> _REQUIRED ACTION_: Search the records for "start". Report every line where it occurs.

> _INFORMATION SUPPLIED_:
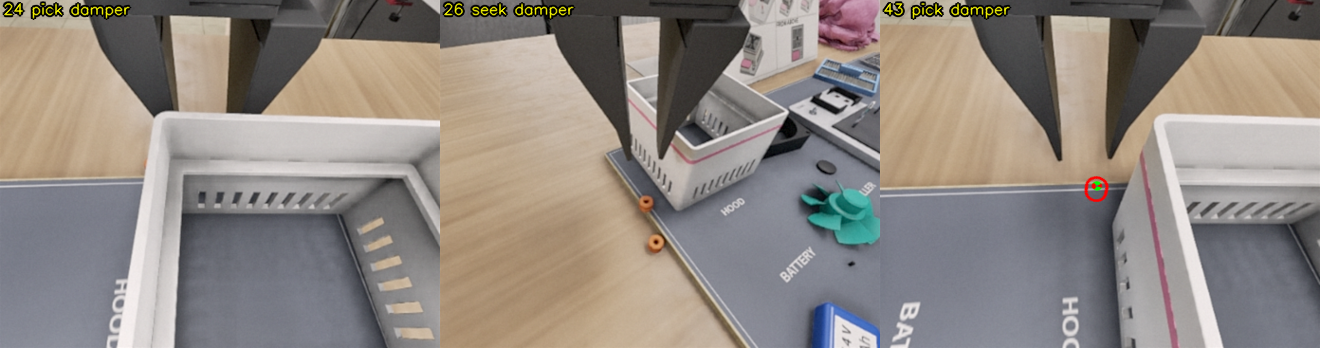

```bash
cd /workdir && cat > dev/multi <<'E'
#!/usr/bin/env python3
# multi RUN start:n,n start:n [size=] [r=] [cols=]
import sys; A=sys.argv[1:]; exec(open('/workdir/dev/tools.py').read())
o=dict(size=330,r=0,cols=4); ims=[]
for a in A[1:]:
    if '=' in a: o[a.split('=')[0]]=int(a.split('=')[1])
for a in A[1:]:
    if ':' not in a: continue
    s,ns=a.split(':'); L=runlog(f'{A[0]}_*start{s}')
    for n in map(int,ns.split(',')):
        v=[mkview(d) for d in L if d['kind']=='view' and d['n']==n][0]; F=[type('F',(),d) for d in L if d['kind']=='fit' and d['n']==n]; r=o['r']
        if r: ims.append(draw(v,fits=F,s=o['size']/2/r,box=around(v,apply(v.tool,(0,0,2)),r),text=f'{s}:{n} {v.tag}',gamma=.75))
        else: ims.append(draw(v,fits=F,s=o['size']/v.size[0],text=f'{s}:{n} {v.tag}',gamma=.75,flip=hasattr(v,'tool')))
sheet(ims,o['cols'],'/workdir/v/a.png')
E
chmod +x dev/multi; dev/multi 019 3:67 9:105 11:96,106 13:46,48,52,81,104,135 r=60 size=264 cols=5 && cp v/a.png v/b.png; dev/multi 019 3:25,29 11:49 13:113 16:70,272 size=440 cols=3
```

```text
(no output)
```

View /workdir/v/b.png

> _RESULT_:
# multi RUN start:n,n start:n [size=] [r=] [cols=]
    s,ns=a.split(':'); L=runlog(f'{A[0]}_*start{s}')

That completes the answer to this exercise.